"Gaibâne" ve "Hazırane" ne demektir?
Değerli Kardeşimiz;
Gaibâne: “Hazırda görünmeksizin, gıyabında, gaib olarak.”
Hazırane: “Huzurda, doğrudan kendisine hitap ederek.”
Gayb, görünmeyen demektir. Gıybet, görmediğimiz bir kimsenin arkasında konuşmaktır. O kişi ile karşılaşsak bizzat kendisine tevcih edeceğimiz konuşmalar gıybet olmaz.

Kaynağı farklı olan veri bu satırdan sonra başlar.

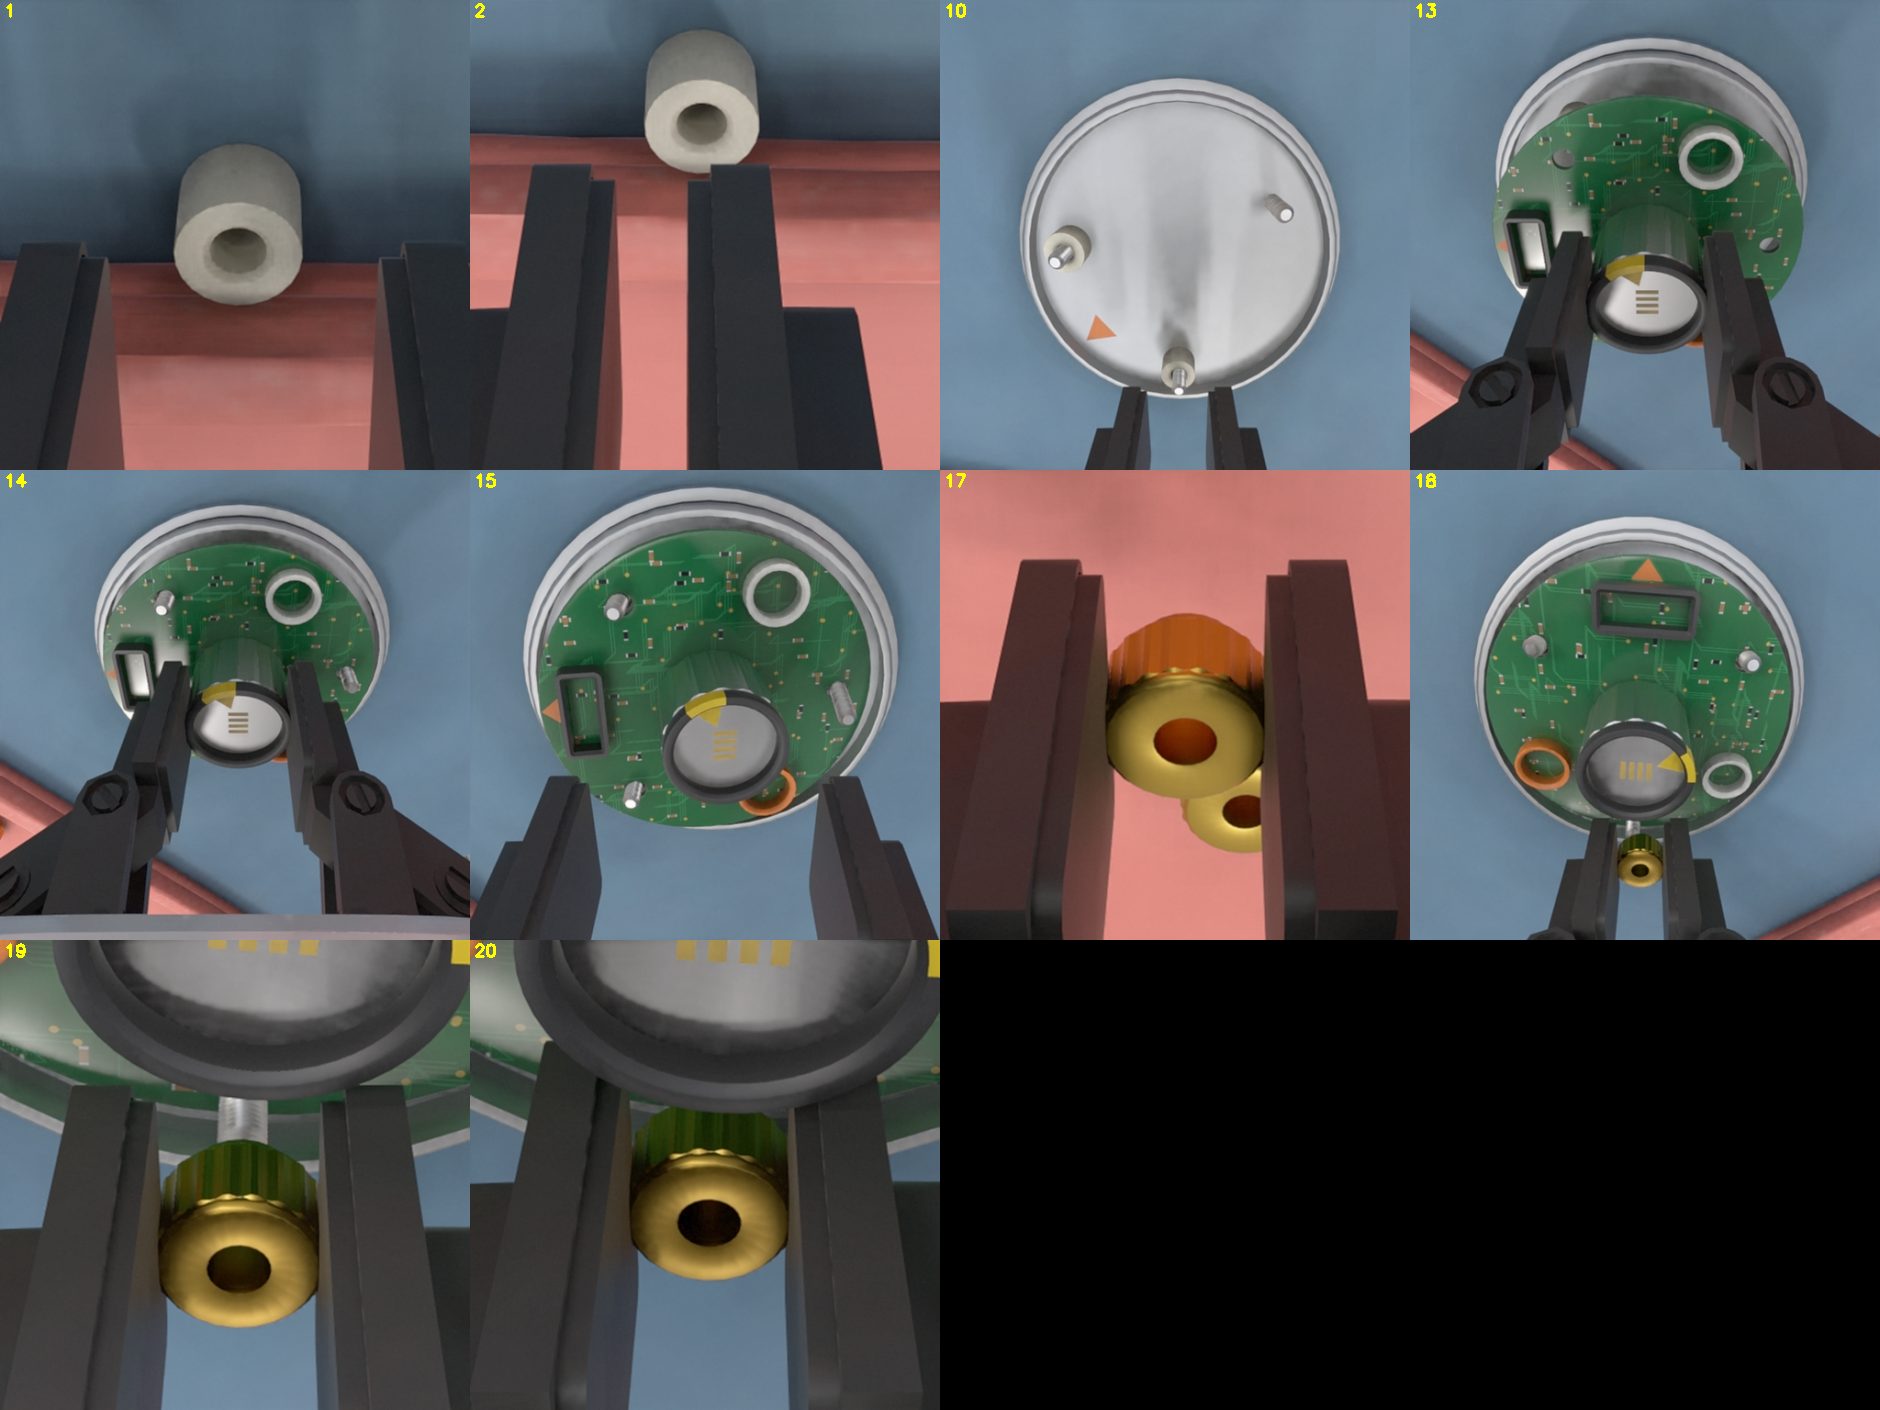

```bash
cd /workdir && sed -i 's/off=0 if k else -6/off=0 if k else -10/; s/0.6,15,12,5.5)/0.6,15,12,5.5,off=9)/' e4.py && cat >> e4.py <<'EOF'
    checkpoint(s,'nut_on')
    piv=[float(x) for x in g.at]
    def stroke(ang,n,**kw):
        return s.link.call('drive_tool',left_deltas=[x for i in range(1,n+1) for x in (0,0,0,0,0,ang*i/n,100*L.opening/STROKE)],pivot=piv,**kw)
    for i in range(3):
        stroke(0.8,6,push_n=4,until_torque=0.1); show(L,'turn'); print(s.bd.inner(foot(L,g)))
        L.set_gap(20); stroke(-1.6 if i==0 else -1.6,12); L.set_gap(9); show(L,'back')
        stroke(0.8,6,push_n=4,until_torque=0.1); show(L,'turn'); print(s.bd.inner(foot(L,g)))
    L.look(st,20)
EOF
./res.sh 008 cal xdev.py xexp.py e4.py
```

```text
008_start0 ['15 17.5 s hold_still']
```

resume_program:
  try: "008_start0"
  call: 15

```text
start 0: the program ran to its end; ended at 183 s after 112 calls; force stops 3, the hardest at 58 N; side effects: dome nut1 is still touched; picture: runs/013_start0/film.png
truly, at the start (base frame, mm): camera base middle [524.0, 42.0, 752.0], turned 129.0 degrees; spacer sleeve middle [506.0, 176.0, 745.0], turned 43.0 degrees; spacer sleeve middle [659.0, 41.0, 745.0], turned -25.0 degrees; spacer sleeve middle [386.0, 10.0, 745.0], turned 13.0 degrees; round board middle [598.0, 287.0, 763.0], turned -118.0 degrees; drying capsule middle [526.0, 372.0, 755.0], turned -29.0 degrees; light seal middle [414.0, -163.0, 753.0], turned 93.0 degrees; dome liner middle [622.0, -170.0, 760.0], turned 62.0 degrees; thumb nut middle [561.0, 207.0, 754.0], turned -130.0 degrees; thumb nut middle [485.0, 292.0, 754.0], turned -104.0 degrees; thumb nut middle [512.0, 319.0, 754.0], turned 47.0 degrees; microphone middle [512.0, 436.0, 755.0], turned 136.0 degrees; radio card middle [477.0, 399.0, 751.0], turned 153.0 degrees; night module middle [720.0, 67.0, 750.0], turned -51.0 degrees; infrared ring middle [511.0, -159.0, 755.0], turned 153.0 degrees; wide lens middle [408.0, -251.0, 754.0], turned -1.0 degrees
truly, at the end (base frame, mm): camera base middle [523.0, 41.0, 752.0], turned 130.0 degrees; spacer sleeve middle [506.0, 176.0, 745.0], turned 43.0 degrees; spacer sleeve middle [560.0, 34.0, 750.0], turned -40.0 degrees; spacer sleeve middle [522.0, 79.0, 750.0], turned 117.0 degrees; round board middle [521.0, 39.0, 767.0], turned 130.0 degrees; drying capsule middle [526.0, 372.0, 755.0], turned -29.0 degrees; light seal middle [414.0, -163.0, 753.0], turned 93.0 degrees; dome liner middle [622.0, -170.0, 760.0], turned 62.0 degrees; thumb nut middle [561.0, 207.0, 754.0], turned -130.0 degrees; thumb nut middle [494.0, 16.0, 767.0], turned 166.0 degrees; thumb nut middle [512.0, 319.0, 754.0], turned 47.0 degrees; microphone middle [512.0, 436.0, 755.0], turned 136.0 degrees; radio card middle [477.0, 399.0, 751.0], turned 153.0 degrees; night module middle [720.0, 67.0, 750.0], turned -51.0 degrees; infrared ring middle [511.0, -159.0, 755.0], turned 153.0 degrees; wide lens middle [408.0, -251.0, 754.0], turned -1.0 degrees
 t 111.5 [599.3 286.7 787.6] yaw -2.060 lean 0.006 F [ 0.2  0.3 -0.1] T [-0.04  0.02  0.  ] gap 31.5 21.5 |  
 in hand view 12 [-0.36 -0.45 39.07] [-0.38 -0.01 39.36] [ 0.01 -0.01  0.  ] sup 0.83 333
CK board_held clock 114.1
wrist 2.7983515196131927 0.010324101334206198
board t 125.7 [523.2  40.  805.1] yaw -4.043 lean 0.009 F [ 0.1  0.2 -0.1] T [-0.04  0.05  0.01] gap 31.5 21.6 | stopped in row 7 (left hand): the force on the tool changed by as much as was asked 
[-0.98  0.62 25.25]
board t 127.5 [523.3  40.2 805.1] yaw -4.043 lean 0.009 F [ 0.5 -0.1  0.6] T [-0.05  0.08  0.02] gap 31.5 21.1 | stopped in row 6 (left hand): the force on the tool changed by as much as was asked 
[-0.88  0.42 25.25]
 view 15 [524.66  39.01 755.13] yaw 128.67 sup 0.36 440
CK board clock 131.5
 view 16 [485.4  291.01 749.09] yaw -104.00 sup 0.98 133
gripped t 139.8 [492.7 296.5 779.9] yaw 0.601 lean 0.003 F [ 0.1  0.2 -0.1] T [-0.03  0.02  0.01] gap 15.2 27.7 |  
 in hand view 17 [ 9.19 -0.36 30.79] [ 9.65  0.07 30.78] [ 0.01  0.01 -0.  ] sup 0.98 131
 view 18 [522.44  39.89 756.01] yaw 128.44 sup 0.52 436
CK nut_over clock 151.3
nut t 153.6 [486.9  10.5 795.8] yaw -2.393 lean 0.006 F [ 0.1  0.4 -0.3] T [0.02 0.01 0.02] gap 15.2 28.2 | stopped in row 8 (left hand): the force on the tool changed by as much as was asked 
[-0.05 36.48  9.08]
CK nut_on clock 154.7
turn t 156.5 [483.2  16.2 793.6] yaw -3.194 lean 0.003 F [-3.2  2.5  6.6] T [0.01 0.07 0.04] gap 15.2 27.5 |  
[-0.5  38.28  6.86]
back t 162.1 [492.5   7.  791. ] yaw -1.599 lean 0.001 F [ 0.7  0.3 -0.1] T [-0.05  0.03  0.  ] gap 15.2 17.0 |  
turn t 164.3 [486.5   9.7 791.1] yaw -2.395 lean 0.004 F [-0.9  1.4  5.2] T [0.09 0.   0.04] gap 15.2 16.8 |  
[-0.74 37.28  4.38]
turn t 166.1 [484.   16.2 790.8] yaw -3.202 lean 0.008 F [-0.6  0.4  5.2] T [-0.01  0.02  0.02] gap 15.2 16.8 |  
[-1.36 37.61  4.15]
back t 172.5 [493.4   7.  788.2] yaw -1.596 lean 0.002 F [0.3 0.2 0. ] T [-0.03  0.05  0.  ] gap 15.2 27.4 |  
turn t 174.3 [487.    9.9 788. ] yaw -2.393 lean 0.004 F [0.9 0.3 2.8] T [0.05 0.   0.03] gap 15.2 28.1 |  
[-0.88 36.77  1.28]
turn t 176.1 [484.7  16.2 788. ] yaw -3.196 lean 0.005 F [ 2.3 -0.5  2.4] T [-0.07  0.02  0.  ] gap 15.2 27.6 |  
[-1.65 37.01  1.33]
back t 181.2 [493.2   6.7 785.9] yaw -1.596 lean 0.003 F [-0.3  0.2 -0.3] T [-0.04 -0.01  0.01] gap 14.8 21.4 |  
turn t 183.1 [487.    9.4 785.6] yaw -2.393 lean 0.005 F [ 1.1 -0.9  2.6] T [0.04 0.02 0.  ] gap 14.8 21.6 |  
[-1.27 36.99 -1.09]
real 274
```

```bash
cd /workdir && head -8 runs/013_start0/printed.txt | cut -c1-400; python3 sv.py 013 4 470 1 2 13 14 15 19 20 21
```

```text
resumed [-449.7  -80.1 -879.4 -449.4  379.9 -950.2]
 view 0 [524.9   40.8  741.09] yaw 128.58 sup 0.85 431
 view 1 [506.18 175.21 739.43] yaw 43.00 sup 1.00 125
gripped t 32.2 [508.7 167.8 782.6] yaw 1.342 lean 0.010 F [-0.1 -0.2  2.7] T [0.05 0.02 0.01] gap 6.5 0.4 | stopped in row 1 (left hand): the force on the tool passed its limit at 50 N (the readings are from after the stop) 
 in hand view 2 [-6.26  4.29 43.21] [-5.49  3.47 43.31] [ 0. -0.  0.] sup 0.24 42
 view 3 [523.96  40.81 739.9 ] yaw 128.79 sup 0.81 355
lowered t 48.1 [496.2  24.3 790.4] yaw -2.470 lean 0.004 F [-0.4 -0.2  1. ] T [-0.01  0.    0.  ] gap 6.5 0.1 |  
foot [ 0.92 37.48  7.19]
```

Bir zatın güzel sıfatlarını, üstün meziyetlerini "o şöyle alimdir, böyle cömerttir.." şeklinde ifade edersek onu "gaibane" methetmiş oluruz. Ama onun huzuruna çıkıp "Siz şöyle alim, böyle cömertsiniz.." dediğimizde onu "hazırane" methetmiş oluruz.
Karşımızdaki kişiyle konuşmamız hazırânedir, yâni o zât o anda hazırdır, bizi dinlemektedir. Biz de kendisine doğrudan hitap ederiz. O anda yanımızda bulunmayan bir kişi hakkında konuştuğumuzda ise gaibane konuşmuş oluruz. Karşımızdaki kişiye “sen” diye hitap ederken, gaibane söz ettiğimiz kişiden “o” diye bahsederiz.
Fatihanın ilk kısmı Cenab-ı Hakk’ı gaibane methetmektir: "Her türlü hamd o âlemlerin Rabbi, O Rahmân ve Rahim, O, din gününün maliki olan Allah'adır.."
Bundan sonrası ise hitap makamına bir yükseliştir: "Ancak sana ibadet eder ve ancak senden yardım dileriz. Hidayet eyle bizi doğru yola, O kendilerine nimet verdiğin kimselerin yoluna; o gazaba uğramışların ve o sapmışların yoluna değil."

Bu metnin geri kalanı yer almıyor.